In Supreme Court: No More Gov’t Stipends for Kollel Students (14 June 2010, Arutz Sheva / Israel National News, by Hillel Fendel), we learn that the Supreme Court of Israel overturned stipends to kollel (post-marriage yeshiva) students.
Now, I will note that personally, I agree with this wholeheartedly; I do believe that kollel students should not be receiving stipends. But as much as I personally agree with this ruling, I find it outrageous and criminal in the way in which it was performed and achieved. Let me explain.
According to the law as it then stood (before the court's decision), the unemployed received a minimum-income stipend of 40% the average national wage, kollel students received a minimum-income stipend of 20%, and university students received none at all. The court's logic was that if university students do not qualify for a stipend, then kollel students should not either, and only the genuinely unemployed should receive a stipend. As we read in the above article,
Beinisch wrote that the law specifically precludes minimum-income stipends to students in universities, colleges and yeshivot, and that therefore kollel students must also be included in this category. She wrote that support for public institutions of this nature must be done in a manner that would enable other similar institutions to receive equal stipends.
But on what basis can the court make this decision? Apparently, three different laws existed (or at least, three different provisions were present in some other number of actual laws), one specifying the stipend for the unemployed (viz. 40% of the national average wage), one specifying the stipend for kollel students (viz. 20%), and one specifying the lack of any stipend for university students. How do these three laws or provisions of law contradict? As it stands, these laws (or provisions) are all perfectly compatible with each other. None of them contradicts any other law. So if the Supreme Court's job is to simply apply the law and issue rulings according to the law as written (this surely being precisely the scope of the authority of the Israeli Supreme Court), then there is no problem whatsoever, and the court should have abstained from issuing any ruling at all.

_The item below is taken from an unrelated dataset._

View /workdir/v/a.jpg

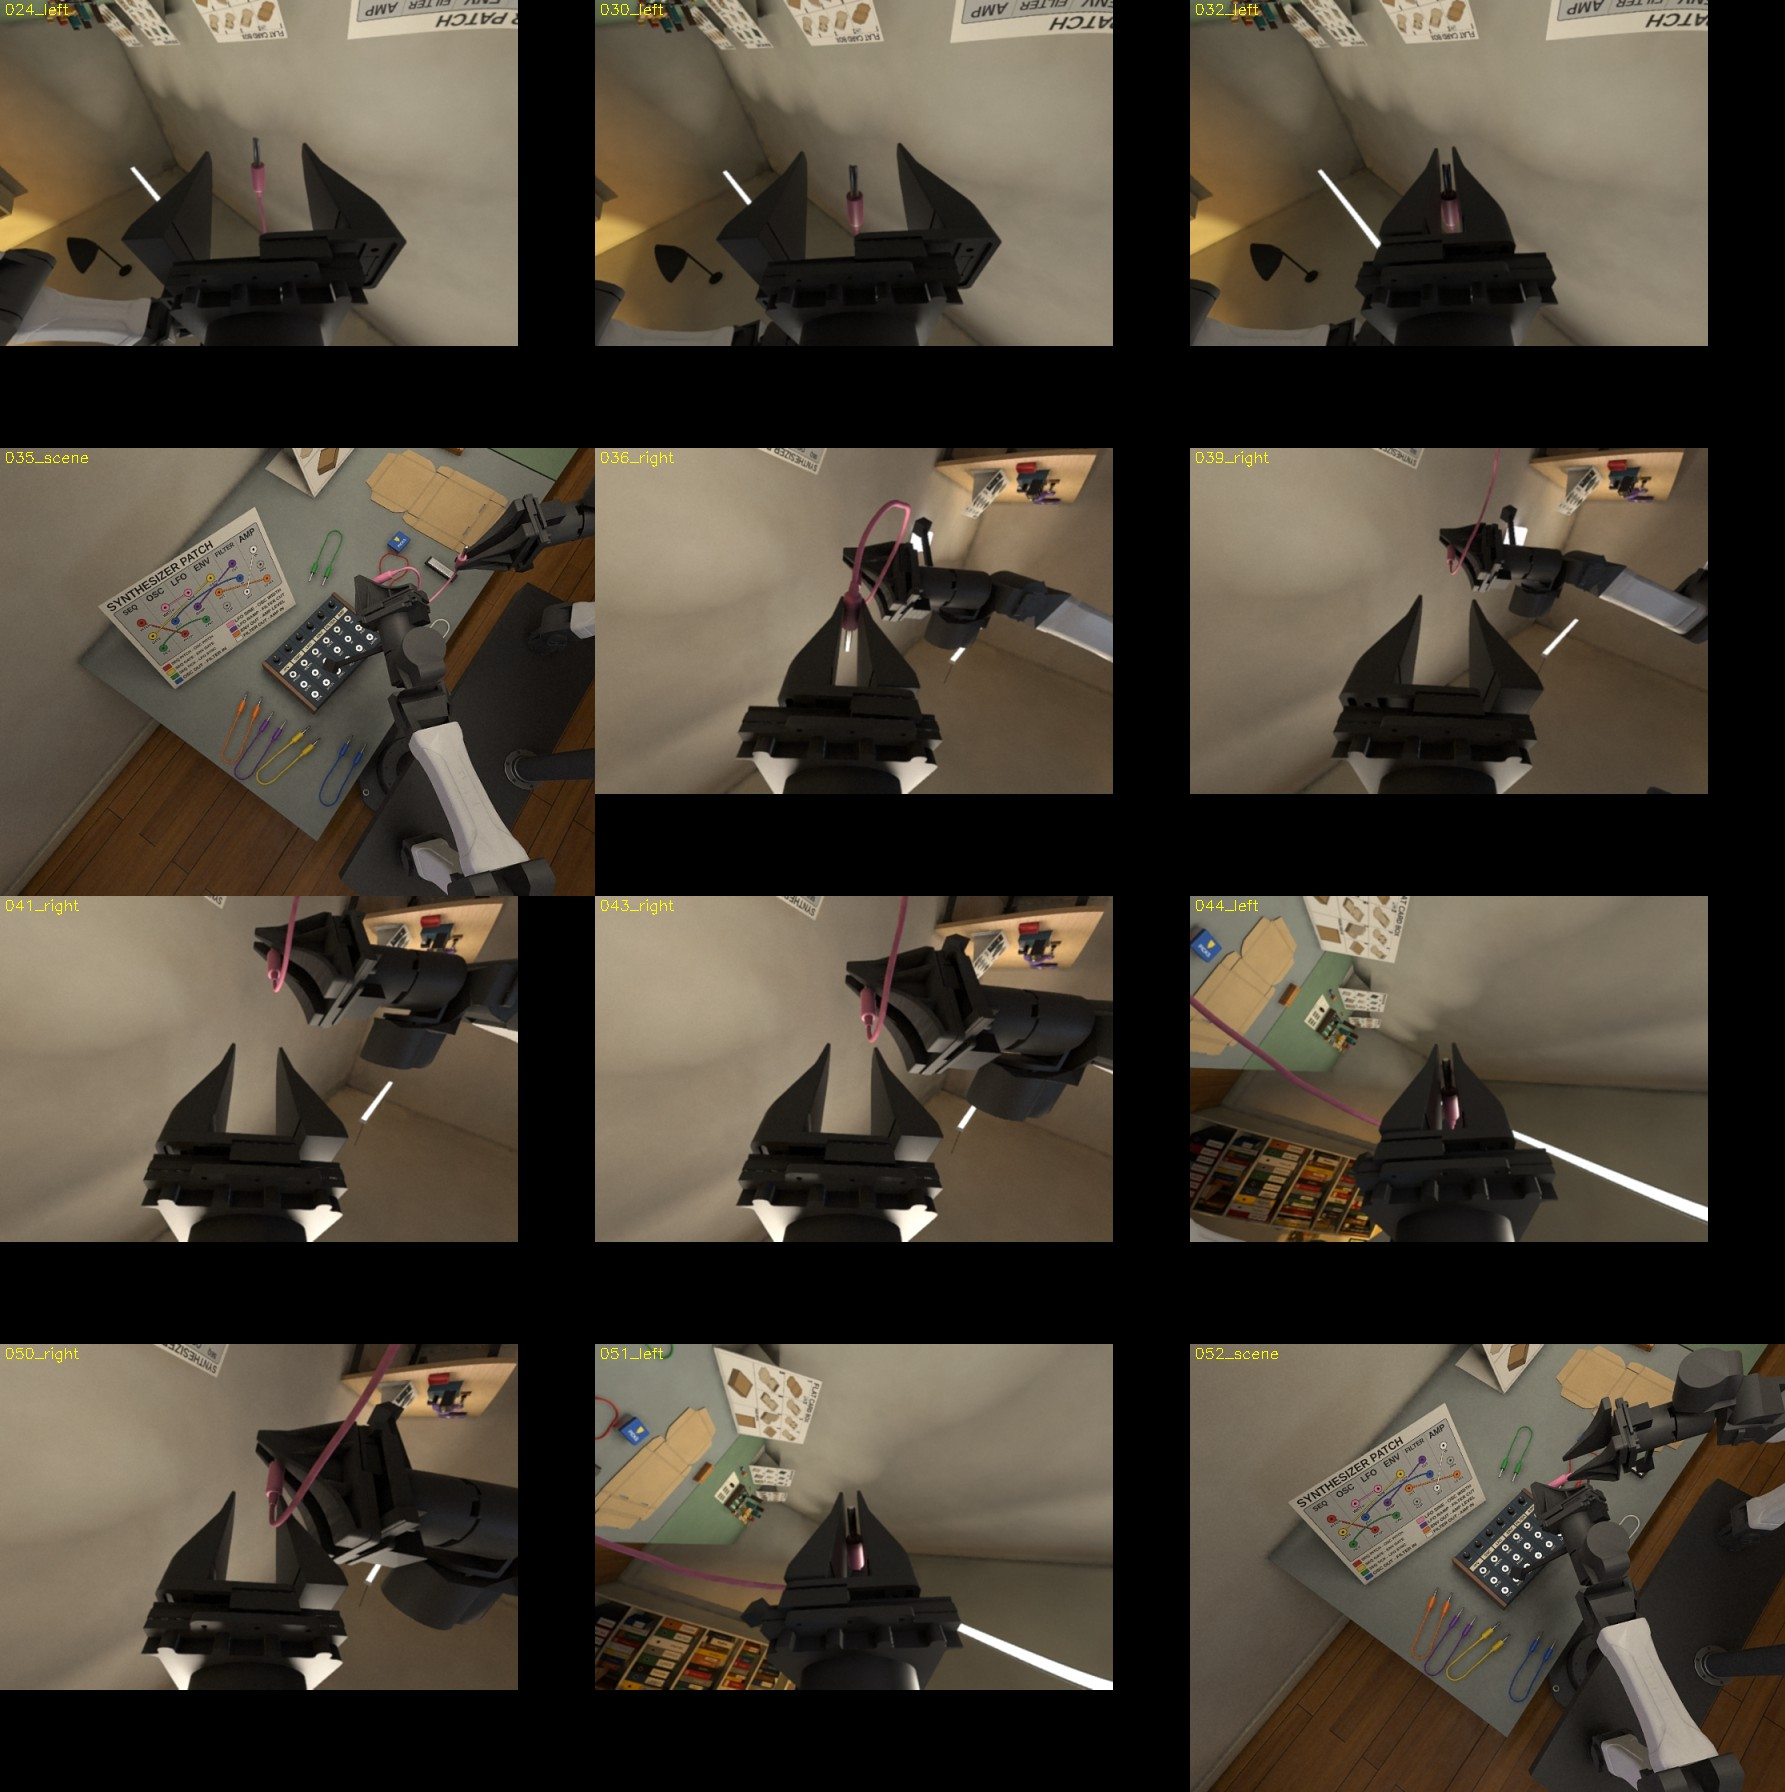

The other task of any court in a democracy, viz. judicial review, i.e. the striking-down of laws that contradict the constitution, is not an option in Israel, because Israel currently lacks any constitution. (Israel does in fact have its so-called "Basic Laws", but these are merely ordinary and unexceptional laws passed by the Knesset which the Supreme Court had the arrogance and audacity to declare permanent and "basic", meaning that the Knesset could never repeal them, nor pass any new laws contradicting these laws. In other words, the Supreme Court unilaterally declared these "Basic Laws" to be Israel's constitution, even though the Supreme Court had no such authority or jurisdiction, and despite the fact that no constitutional convention had been formed and neither the Knesset nor the electorate had approved of these laws being Israel's constitution. I would say that the Supreme Court's action in this regard was itself unconstitutional, and that therefore, any pronouncement it made to declare the "Basic Laws" to be Israel's constitution, was ipso facto null and void. Likewise, any laws which the court strikes down, due to their contradicting the "Basic Law", this striking-down is itself unconstitutional.)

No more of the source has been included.